As we read, it is well to mark in some way or to write in a notebook such passages as speak to our individual needs. The following are a few that stand out in my experience as God-given messages in times of great need.
Deut. 20:3, 4
Job 42:5, 6
Habakkuk 3:17, 18
Acts 10: 34,35
Phil. 3: 13, 14
Phil. 4: 6,7
Heb. 12: 1,2
I Peter 3: 14,15
Chapter 8. The Book of Proverbs
This is a striking, noteworthy book, for here is collected the wisdom of the ages in terse, cogent phrases. In the past 2,000 years, we have not re-learned nor assimilated the truths garnered in that ancient past.
Sit down for a quiet perusal of its contents. They will startle you with the suitableness to moral needs in this modern age. In the opening chapter, verses 1-6 state clearly and simply the purpose of the book. From then on the reader is fascinated by the wisdom stored in its pages. In fact, the very word challenges attention by its repetition and thoughtful presentation.
Note its source (2:6-8; the necessary virtue for gaining it (3:5-7); the effect of its use (2:9-12).
Wisdom is accounted as of greater value than anything the world can offer (3:13-18 and as the secret of happiness as well as the center of security (3:21-26).

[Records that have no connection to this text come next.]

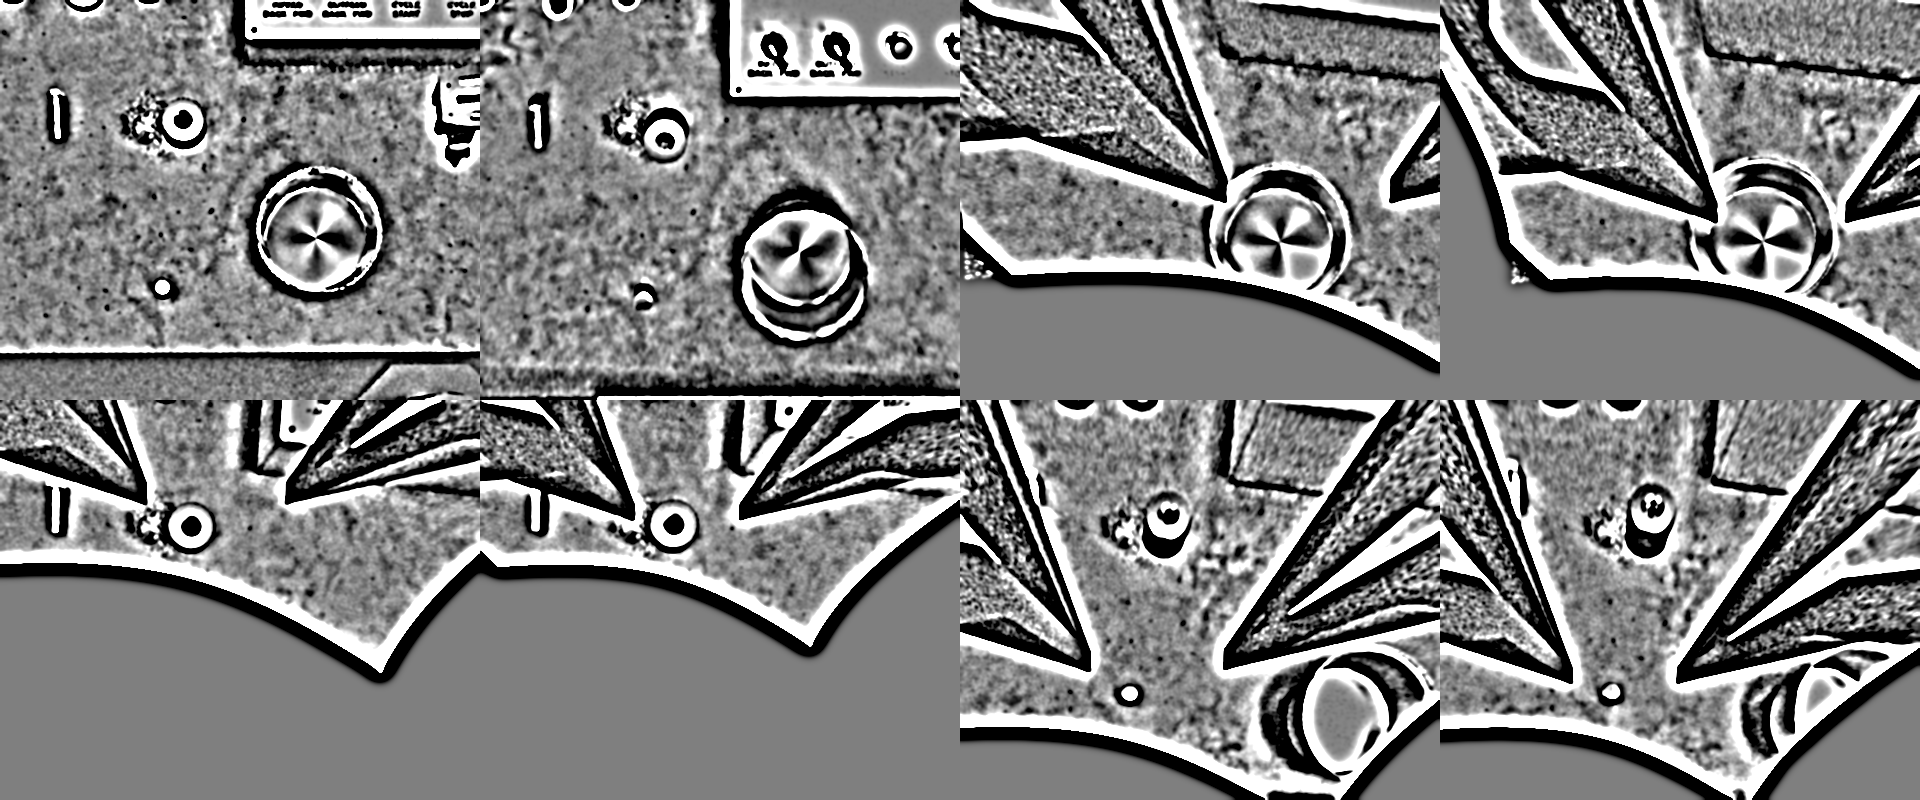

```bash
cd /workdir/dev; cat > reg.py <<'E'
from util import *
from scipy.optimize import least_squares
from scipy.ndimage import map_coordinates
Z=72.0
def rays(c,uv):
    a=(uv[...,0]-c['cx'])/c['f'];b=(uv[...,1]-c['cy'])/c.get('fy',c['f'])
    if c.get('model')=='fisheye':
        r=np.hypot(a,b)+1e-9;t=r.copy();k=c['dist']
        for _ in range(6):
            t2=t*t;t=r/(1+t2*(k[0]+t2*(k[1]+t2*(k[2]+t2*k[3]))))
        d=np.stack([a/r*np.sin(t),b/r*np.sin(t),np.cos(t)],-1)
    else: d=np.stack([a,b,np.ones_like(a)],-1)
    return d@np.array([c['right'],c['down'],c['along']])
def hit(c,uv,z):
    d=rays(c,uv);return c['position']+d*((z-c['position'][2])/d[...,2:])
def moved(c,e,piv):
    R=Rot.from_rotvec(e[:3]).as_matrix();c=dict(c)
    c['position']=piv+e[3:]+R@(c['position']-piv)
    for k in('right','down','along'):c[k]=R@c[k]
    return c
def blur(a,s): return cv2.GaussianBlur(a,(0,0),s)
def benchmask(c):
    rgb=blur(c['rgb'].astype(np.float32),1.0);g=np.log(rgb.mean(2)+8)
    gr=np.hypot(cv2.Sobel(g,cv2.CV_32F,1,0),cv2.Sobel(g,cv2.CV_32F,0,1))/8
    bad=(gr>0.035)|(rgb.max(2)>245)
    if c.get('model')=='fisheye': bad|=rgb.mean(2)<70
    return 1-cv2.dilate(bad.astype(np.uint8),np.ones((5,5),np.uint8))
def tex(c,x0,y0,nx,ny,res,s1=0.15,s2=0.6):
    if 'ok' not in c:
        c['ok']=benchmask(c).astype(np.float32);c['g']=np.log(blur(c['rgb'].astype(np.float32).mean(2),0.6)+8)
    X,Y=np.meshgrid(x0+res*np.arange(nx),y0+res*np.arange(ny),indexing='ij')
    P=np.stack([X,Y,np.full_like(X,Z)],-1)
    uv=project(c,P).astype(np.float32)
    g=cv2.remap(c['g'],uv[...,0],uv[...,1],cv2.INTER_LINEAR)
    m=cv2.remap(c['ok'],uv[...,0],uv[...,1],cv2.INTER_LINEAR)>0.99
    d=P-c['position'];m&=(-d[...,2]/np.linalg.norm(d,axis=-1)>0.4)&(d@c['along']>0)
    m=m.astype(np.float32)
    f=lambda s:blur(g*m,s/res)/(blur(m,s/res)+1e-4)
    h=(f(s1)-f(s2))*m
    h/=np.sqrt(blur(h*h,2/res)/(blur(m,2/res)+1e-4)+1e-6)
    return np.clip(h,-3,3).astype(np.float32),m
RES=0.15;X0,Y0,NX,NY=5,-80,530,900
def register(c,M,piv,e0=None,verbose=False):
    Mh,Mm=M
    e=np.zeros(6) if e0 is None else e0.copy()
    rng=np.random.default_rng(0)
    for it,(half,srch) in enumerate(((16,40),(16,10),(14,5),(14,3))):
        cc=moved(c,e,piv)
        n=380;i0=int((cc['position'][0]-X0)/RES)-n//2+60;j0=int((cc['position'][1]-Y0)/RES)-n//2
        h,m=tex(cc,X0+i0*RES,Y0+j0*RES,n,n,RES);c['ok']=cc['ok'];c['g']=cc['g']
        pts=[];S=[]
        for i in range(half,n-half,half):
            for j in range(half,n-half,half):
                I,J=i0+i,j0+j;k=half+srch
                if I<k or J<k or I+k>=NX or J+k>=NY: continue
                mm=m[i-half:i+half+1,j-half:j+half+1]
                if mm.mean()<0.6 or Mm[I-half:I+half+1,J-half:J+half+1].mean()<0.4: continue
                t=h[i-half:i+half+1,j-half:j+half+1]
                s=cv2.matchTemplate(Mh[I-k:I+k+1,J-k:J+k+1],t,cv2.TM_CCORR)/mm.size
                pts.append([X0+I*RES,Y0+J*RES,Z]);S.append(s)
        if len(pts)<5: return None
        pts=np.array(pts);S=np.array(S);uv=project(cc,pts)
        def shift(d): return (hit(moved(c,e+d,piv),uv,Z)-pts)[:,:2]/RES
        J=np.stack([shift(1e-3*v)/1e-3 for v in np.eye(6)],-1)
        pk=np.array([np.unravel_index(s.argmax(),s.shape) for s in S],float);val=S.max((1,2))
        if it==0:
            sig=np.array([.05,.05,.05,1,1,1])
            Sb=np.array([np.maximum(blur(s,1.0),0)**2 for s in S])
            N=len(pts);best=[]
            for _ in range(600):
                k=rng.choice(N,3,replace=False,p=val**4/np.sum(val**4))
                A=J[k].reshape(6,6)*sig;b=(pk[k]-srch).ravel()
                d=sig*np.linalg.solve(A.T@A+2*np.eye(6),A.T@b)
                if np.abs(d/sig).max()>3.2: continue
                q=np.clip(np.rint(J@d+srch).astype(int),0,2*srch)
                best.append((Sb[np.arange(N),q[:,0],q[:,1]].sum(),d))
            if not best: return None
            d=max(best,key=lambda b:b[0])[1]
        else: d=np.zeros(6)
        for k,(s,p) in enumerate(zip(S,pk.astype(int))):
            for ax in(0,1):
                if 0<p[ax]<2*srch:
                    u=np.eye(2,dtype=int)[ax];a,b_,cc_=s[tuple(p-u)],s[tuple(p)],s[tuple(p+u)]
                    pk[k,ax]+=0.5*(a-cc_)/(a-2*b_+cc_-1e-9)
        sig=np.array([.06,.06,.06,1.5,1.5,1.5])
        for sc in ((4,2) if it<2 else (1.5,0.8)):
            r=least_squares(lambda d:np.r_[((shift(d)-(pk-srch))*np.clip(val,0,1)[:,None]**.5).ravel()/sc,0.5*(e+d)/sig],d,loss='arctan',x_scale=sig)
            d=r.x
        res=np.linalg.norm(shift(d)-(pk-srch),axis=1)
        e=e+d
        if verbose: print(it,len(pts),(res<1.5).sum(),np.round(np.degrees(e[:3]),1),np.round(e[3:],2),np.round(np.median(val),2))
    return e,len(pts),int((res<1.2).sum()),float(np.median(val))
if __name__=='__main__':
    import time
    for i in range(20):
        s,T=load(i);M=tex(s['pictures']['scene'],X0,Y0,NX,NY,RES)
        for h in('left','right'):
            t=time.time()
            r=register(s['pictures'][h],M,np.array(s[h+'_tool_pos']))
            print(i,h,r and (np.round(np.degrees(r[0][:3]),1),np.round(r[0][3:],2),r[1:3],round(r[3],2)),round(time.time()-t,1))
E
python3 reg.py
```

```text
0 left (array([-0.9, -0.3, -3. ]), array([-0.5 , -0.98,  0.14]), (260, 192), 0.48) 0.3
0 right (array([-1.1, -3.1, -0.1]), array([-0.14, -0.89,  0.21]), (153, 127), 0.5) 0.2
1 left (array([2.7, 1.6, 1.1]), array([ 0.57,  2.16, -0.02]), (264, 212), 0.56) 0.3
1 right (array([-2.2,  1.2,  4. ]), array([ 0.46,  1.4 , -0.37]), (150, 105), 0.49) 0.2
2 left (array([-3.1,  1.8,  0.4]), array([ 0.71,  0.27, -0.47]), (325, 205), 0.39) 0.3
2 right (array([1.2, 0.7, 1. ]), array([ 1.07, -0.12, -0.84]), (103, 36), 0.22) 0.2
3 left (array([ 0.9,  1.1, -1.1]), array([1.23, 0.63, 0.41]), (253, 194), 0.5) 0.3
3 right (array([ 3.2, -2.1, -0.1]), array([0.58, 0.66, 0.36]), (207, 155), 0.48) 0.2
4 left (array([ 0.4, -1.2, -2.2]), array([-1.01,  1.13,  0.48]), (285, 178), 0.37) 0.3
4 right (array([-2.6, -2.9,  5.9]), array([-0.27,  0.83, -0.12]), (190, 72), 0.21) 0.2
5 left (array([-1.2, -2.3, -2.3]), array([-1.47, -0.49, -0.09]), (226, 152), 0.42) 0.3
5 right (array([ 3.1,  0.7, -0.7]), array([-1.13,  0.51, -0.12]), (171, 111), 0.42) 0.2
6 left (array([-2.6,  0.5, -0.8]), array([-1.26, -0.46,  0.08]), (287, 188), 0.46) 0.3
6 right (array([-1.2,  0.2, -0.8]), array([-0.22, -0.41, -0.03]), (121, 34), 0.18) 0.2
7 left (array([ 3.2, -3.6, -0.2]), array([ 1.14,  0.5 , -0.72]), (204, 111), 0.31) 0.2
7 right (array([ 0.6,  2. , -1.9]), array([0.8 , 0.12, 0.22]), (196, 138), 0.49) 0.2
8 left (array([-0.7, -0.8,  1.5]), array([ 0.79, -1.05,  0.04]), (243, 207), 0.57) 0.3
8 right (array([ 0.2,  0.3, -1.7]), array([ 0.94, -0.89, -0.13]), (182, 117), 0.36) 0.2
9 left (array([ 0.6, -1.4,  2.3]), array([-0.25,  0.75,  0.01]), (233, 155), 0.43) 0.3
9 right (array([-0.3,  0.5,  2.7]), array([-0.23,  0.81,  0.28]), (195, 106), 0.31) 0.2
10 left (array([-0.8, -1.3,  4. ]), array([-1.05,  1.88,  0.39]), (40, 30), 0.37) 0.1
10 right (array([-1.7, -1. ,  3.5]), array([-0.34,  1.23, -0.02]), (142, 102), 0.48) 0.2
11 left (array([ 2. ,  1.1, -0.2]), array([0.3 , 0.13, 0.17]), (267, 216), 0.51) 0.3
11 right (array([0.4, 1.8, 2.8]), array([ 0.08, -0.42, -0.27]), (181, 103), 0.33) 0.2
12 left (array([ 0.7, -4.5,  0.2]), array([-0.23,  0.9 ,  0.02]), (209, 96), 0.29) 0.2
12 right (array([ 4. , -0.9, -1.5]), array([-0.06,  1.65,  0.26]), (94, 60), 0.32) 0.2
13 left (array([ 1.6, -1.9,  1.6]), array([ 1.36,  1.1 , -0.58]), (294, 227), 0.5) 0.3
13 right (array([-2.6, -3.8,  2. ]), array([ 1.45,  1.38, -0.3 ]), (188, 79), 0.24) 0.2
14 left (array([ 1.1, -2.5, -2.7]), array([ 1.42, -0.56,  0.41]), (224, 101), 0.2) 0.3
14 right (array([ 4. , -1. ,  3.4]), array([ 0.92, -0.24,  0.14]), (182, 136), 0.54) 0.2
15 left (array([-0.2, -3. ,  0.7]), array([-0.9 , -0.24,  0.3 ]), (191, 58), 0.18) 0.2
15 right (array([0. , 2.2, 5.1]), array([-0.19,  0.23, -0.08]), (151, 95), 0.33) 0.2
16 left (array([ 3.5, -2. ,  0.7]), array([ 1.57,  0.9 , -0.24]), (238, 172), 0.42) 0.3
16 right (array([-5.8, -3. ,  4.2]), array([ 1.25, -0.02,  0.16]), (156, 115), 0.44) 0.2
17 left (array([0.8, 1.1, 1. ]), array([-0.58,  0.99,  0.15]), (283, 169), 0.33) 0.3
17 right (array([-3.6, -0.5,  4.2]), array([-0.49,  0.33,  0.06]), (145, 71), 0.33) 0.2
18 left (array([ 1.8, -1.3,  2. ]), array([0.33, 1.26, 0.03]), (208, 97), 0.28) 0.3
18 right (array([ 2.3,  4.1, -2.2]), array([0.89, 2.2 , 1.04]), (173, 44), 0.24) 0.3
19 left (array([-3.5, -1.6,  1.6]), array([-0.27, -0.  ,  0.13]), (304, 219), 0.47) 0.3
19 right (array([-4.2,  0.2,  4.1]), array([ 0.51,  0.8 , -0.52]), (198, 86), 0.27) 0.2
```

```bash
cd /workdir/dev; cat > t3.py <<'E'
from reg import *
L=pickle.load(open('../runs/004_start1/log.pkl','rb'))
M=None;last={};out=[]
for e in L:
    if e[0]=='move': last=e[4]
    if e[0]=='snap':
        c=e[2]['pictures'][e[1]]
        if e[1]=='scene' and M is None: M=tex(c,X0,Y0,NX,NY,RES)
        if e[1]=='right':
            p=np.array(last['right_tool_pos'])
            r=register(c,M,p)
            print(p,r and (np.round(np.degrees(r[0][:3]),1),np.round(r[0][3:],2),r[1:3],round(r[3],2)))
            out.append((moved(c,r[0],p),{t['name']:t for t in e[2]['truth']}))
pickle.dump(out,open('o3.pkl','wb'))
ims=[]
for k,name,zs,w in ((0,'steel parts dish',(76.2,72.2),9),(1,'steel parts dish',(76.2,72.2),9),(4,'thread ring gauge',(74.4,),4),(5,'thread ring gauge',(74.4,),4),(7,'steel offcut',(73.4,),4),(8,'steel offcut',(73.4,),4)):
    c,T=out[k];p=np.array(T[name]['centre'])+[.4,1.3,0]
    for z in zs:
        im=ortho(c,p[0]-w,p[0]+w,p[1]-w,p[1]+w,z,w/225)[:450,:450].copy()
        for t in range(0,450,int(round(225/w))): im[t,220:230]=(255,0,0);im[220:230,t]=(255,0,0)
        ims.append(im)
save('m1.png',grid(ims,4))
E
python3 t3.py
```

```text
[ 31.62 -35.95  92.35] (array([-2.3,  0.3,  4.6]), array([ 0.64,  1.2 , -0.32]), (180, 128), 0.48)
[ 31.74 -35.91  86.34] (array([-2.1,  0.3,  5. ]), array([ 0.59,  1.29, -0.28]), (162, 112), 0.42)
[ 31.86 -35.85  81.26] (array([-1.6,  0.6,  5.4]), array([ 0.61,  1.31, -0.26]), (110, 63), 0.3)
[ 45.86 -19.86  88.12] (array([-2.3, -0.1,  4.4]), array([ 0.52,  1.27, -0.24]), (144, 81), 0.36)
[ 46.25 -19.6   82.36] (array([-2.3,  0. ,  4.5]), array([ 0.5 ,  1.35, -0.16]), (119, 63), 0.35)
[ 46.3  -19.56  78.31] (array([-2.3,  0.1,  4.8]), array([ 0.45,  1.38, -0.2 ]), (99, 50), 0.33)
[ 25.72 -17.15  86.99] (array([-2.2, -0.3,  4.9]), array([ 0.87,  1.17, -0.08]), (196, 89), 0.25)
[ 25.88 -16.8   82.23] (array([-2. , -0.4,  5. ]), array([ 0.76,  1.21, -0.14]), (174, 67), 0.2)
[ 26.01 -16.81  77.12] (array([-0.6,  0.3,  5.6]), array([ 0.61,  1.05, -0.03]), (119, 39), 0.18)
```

The advice of a father to his son is often emphasized but the women are not forgotten; note (14:1; 24:3-4).
It would be an education in social welfare and human relations to study the Book of Proverbs thoroughly. We need to become acquainted with the rules of living peacefully with people. It is especially relevant in these days of effort toward uniting the nations.
“Wisdom resteth in the heart of him that hath understanding” (14:33), and “Understanding is a well-spring of life unto him that hath it” (16:22).
As a person becomes familiar with his Bible other ways of making its contents his own will occur to him. He will desire knowledge of the history of ancient peoples, of their cultural and religious background, of the geography of Palestine and adjacent countries. He will seek information as to how these many books written by different men in widely separate centuries were brought together to one Book and what stamped it as divine. He will inquire as to how it was translated into English and other languages. The minister of his church should be able to direct him to the source of such knowledge. This paper has only to do with opening a door into the wealth of moral and spiritual concepts, standards and principles available to all who long to make their daily struggles eventuate into triumphs.
Mary Channel Stevens, a Friend, also wrote a history of the library in Friends House, Washington, D.C. in 1960.